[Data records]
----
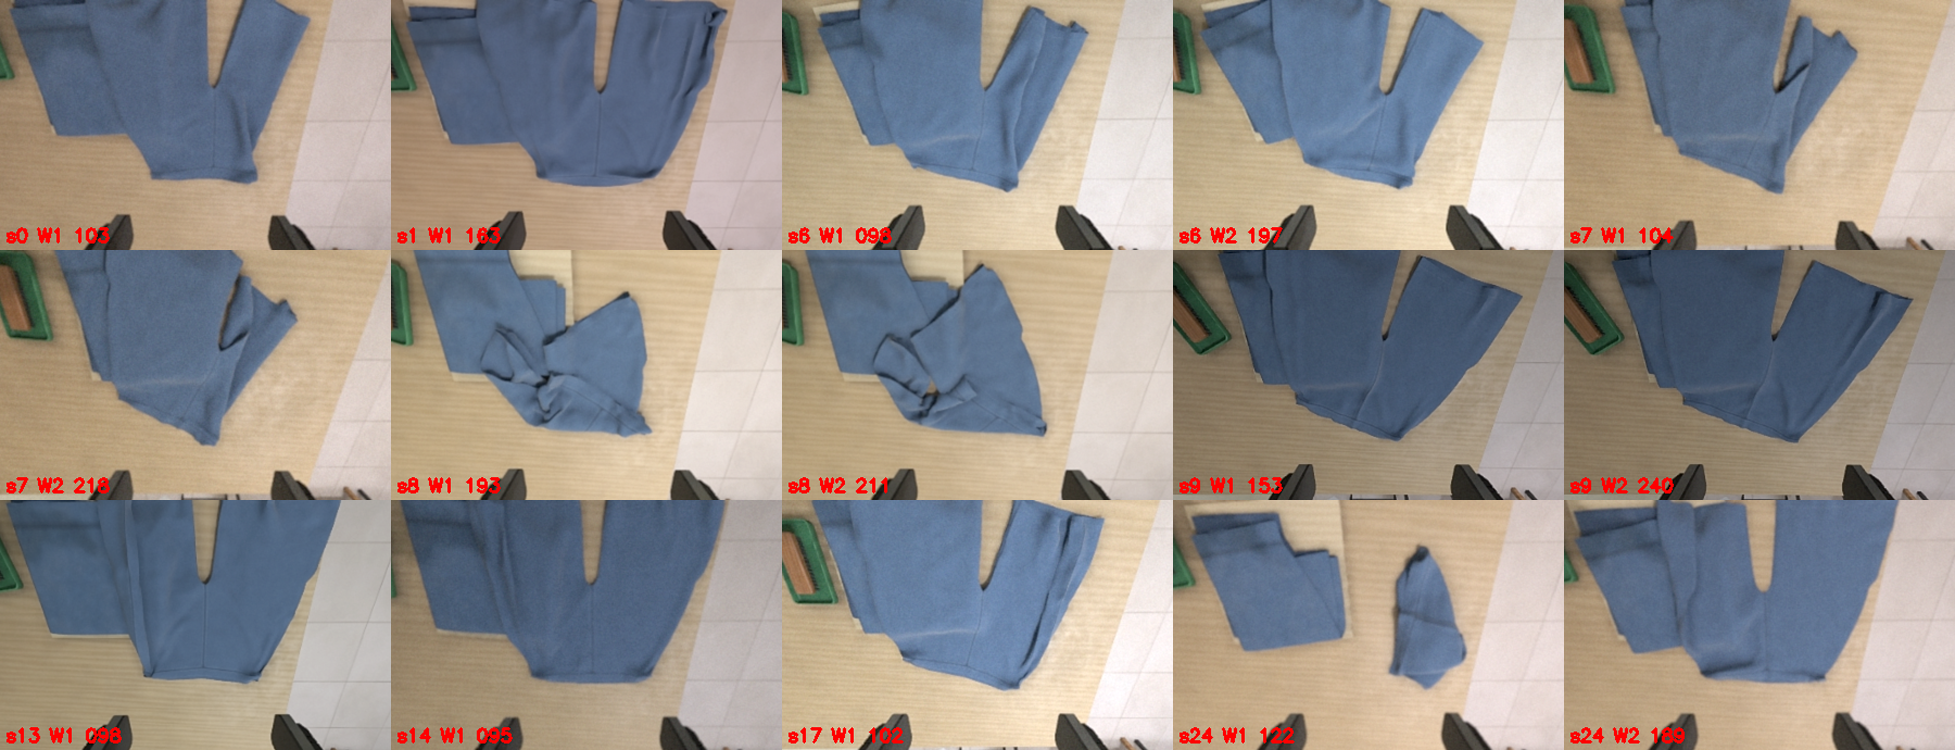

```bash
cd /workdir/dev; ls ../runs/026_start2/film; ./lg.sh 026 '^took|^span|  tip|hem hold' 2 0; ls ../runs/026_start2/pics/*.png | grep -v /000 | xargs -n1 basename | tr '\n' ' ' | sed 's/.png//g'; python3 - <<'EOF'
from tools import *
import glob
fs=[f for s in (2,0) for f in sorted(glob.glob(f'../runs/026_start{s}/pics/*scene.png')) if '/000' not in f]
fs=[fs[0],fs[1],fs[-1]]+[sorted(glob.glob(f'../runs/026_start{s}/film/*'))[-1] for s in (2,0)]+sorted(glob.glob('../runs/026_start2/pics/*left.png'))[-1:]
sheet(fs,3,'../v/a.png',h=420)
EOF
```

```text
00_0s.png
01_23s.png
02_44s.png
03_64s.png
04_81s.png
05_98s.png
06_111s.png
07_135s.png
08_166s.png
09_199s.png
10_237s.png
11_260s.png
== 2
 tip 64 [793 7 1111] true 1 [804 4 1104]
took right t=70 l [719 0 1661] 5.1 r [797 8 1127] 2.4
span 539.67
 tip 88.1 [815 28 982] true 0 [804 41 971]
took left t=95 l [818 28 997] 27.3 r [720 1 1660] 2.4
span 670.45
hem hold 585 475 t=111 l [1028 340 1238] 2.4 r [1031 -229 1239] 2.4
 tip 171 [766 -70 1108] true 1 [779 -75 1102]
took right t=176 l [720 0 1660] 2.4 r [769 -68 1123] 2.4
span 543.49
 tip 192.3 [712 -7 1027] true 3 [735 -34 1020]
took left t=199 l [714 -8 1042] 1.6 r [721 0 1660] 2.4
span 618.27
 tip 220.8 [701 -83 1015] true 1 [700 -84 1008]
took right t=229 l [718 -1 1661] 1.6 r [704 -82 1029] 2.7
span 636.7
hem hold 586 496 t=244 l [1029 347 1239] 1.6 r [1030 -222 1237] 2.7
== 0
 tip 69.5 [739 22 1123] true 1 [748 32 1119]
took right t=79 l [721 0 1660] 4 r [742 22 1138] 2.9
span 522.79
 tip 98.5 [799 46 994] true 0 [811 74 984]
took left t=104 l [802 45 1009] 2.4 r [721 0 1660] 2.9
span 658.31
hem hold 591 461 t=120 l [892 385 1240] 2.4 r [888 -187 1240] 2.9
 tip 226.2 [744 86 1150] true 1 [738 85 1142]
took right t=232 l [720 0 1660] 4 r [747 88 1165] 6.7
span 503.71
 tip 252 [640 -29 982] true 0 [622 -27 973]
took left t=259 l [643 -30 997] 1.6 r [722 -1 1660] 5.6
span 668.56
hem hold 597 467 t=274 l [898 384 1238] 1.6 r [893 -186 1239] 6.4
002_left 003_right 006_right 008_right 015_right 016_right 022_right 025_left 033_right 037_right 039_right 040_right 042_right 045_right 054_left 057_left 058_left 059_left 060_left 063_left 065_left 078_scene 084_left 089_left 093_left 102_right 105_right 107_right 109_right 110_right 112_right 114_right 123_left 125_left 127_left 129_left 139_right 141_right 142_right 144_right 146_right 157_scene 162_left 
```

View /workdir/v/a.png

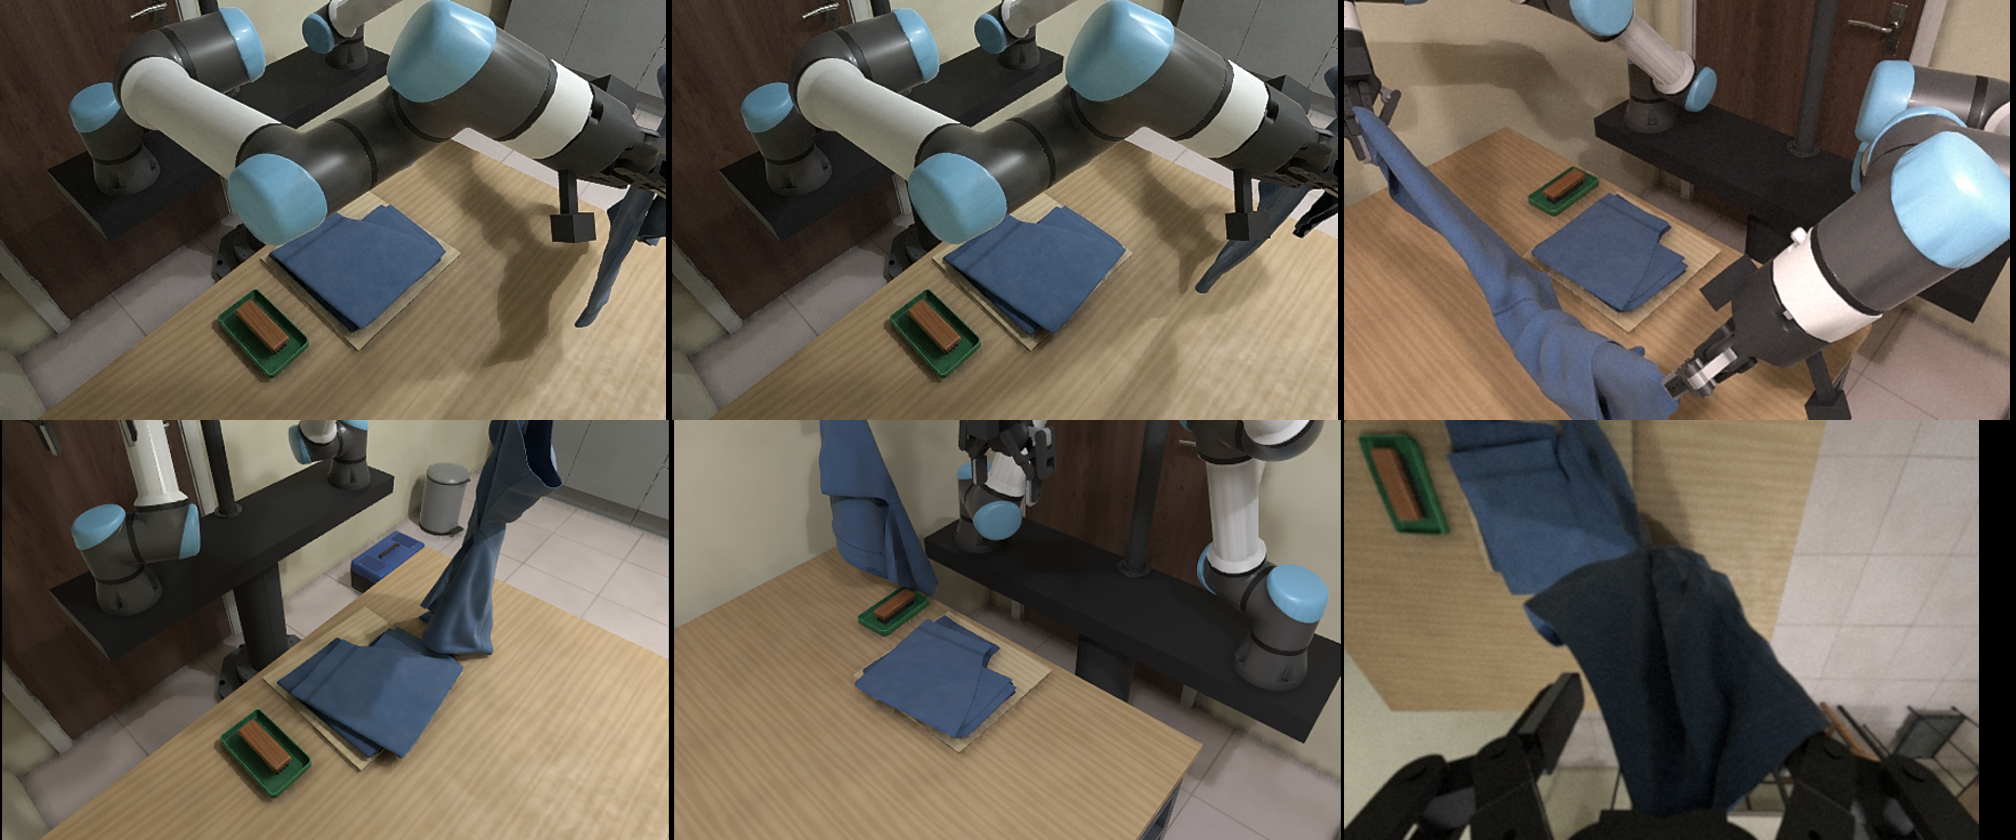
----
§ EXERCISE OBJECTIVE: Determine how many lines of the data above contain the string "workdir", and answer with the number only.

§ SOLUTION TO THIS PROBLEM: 2